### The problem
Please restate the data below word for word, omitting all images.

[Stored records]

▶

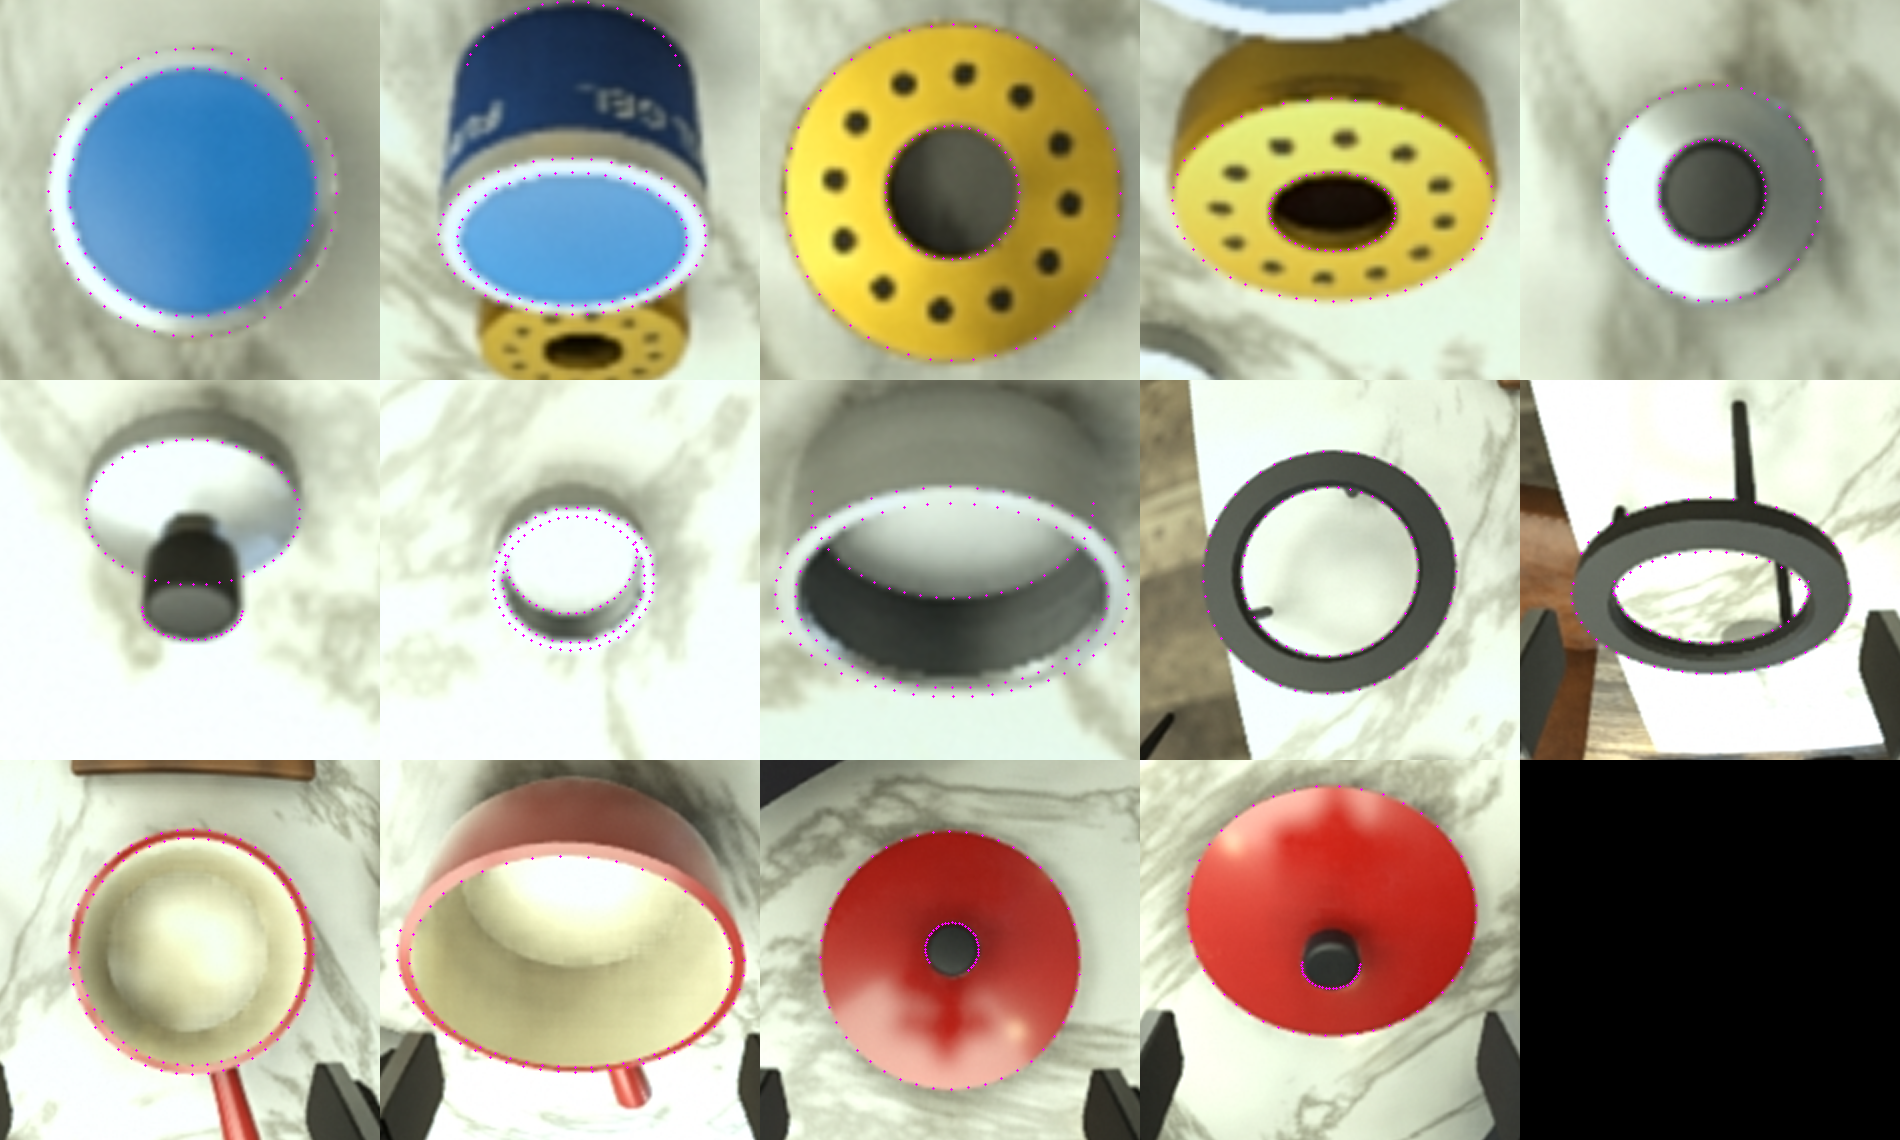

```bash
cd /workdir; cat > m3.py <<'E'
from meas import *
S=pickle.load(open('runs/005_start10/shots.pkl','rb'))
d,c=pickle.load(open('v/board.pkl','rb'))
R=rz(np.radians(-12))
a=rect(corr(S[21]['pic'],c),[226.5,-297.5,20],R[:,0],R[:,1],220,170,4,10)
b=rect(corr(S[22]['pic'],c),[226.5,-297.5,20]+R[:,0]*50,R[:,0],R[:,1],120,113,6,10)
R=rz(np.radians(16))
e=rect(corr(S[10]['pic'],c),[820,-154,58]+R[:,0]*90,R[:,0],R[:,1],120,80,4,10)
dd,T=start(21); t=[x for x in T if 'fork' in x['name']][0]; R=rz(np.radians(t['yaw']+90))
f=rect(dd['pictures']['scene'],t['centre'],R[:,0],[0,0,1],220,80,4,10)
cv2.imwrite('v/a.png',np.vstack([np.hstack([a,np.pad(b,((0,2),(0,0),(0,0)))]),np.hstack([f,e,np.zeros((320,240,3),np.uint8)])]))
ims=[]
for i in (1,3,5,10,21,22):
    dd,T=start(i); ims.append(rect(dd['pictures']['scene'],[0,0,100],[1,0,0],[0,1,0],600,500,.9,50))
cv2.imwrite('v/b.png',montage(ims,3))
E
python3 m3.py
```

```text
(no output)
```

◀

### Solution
```bash
cd /workdir; cat > m3.py <<'E'
from meas import *
S=pickle.load(open('runs/005_start10/shots.pkl','rb'))
d,c=pickle.load(open('v/board.pkl','rb'))
R=rz(np.radians(-12))
a=rect(corr(S[21]['pic'],c),[226.5,-297.5,20],R[:,0],R[:,1],220,170,4,10)
b=rect(corr(S[22]['pic'],c),[226.5,-297.5,20]+R[:,0]*50,R[:,0],R[:,1],120,113,6,10)
R=rz(np.radians(16))
e=rect(corr(S[10]['pic'],c),[820,-154,58]+R[:,0]*90,R[:,0],R[:,1],120,80,4,10)
dd,T=start(21); t=[x for x in T if 'fork' in x['name']][0]; R=rz(np.radians(t['yaw']+90))
f=rect(dd['pictures']['scene'],t['centre'],R[:,0],[0,0,1],220,80,4,10)
cv2.imwrite('v/a.png',np.vstack([np.hstack([a,np.pad(b,((0,2),(0,0),(0,0)))]),np.hstack([f,e,np.zeros((320,240,3),np.uint8)])]))
ims=[]
for i in (1,3,5,10,21,22):
    dd,T=start(i); ims.append(rect(dd['pictures']['scene'],[0,0,100],[1,0,0],[0,1,0],600,500,.9,50))
cv2.imwrite('v/b.png',montage(ims,3))
E
python3 m3.py
```

```text
(no output)
```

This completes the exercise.